San Diego Union-Tribune

MANY FROM CAMEROON, CONGO DEPORTED DESPITE PUBLIC OUTCRY

- BY KATE MORRISSEY kate.morrissey@sduniontri­bune.com

Despite a public outcry and letters from members of Congress calling for it to be stopped, a deportatio­n flight took off on Tuesday afternoon, carrying asylum seekers from Cameroon and the Democratic Republic of Congo back to the countries from which they had fled.

Detainees, through their attorneys and other advocates, had raised concerns that they were going to be deported and that they believed they would be killed by their government­s after they arrived. Members of Congress, including Rep. Bennie Thompson and Rep. Karen Bass, sent letters to Immigratio­n and Customs Enforcemen­t, asking the agency to stop the deportatio­ns. They cited a complaint made by eight men to the Department of Homeland Security Office of Civil Rights and Civil Liberties that said they had been forcibly coerced into signing paperwork related to their deportatio­n.

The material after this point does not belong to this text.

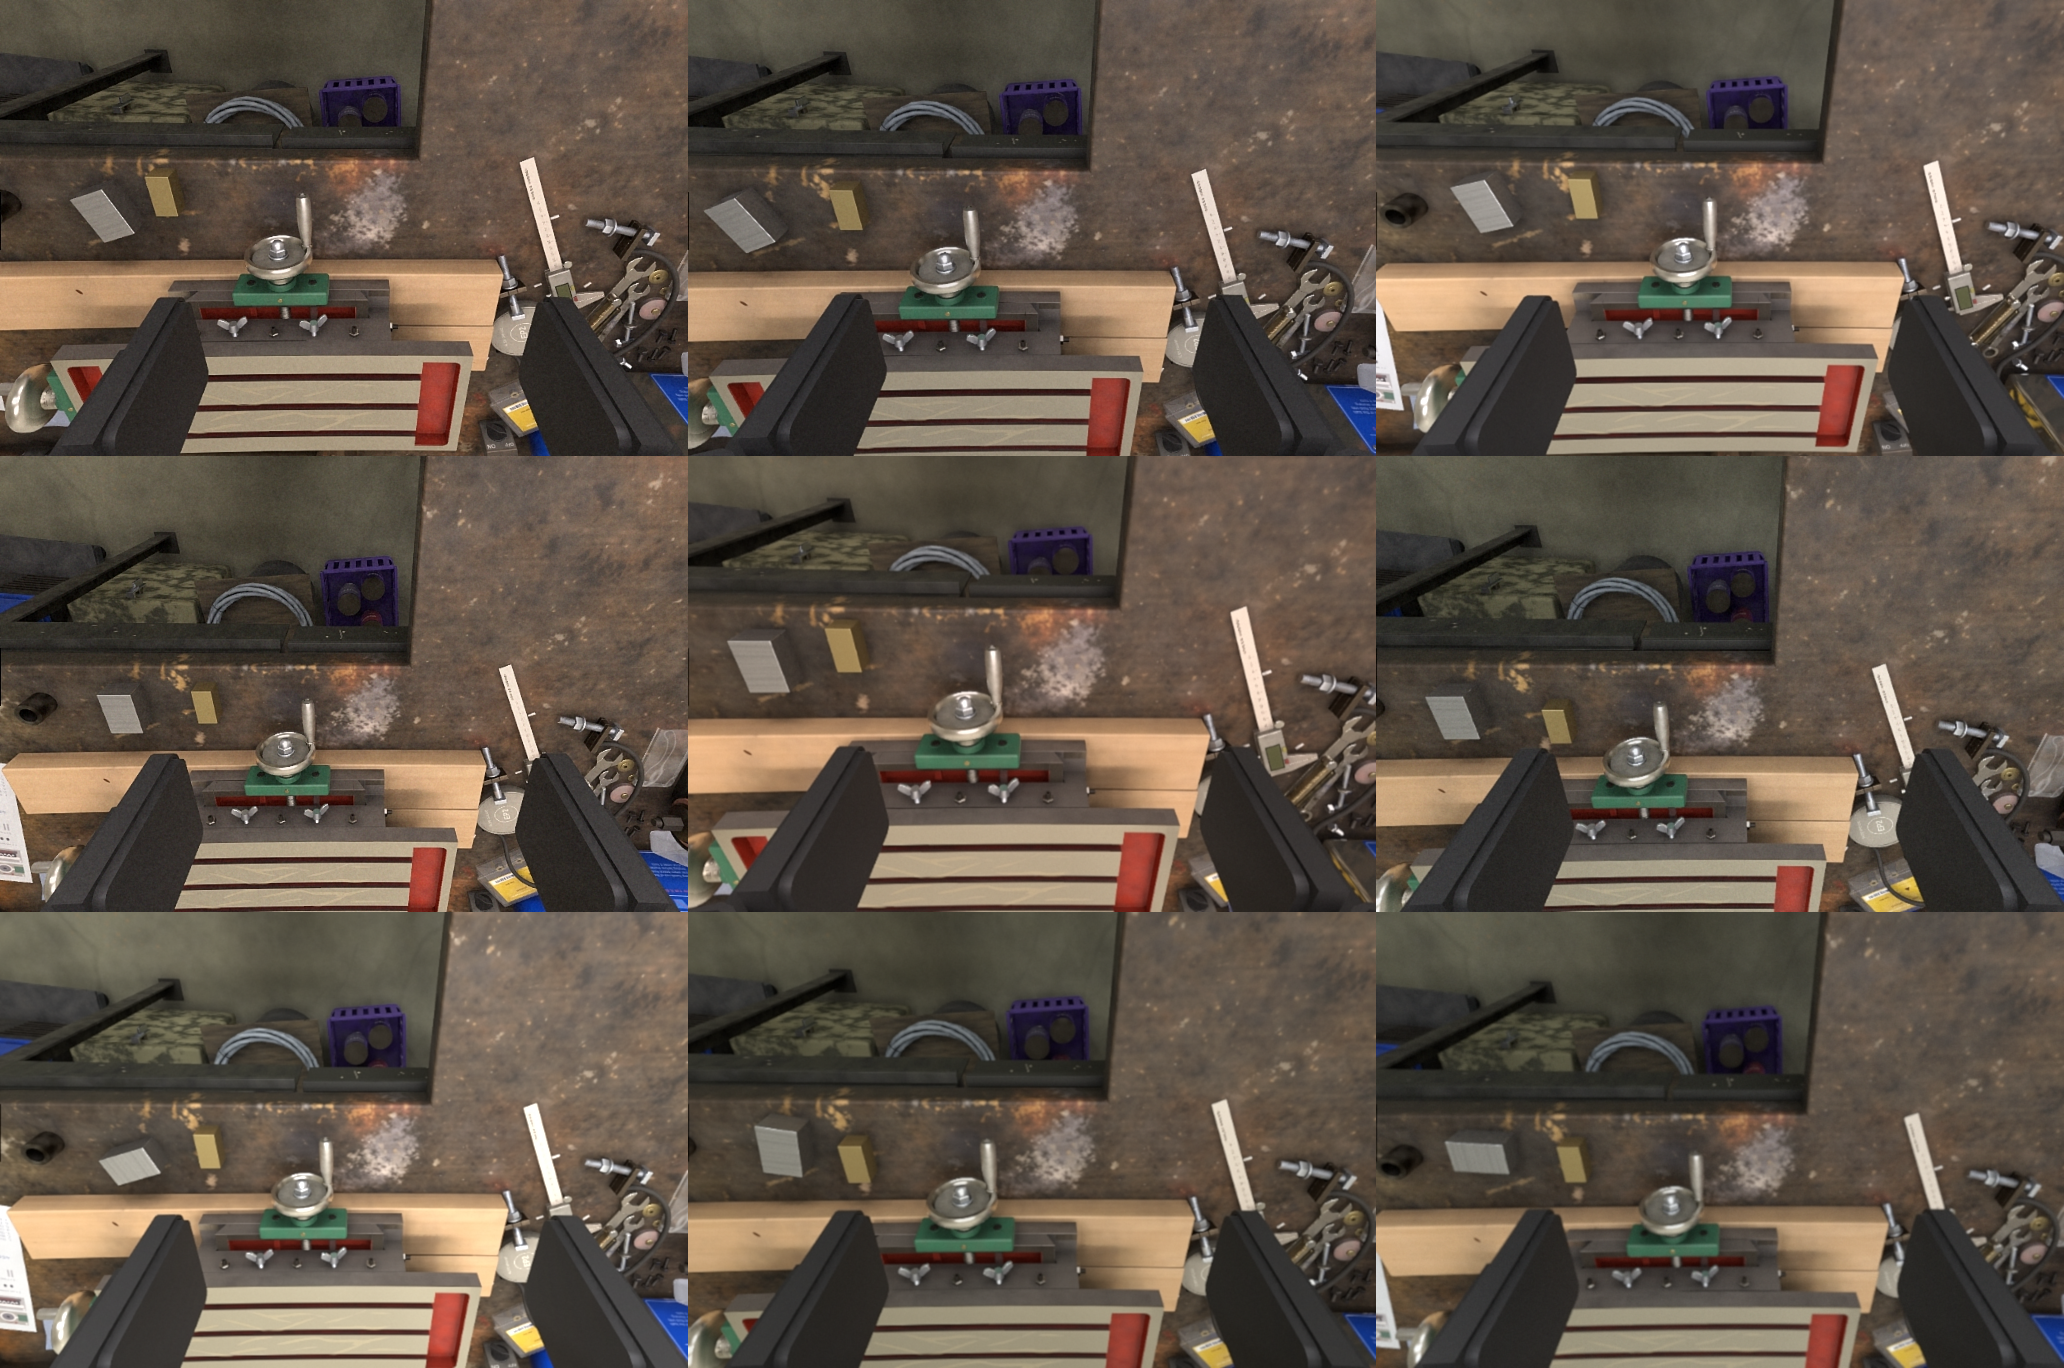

“We urge you to halt the removal of Cameroonia­ns until a fair, thorough, and transparen­t investigat­ion into the allegation­s outlined in this very troubling complaint is complete,” Thompson and Bass wrote.

Protesters demonstrat­ed outside the detention center in Texas where the asylum seekers were being held and filmed the buses that took the detainees to the airport.

But that didn’t stop the flight.

The plane left at close to 5 p.m. central time on Tuesday, according to Tom Cartwright, a volunteer with Witness at the Border, an organizati­on that tracks Immigratio­n and Customs Enforcemen­t flights.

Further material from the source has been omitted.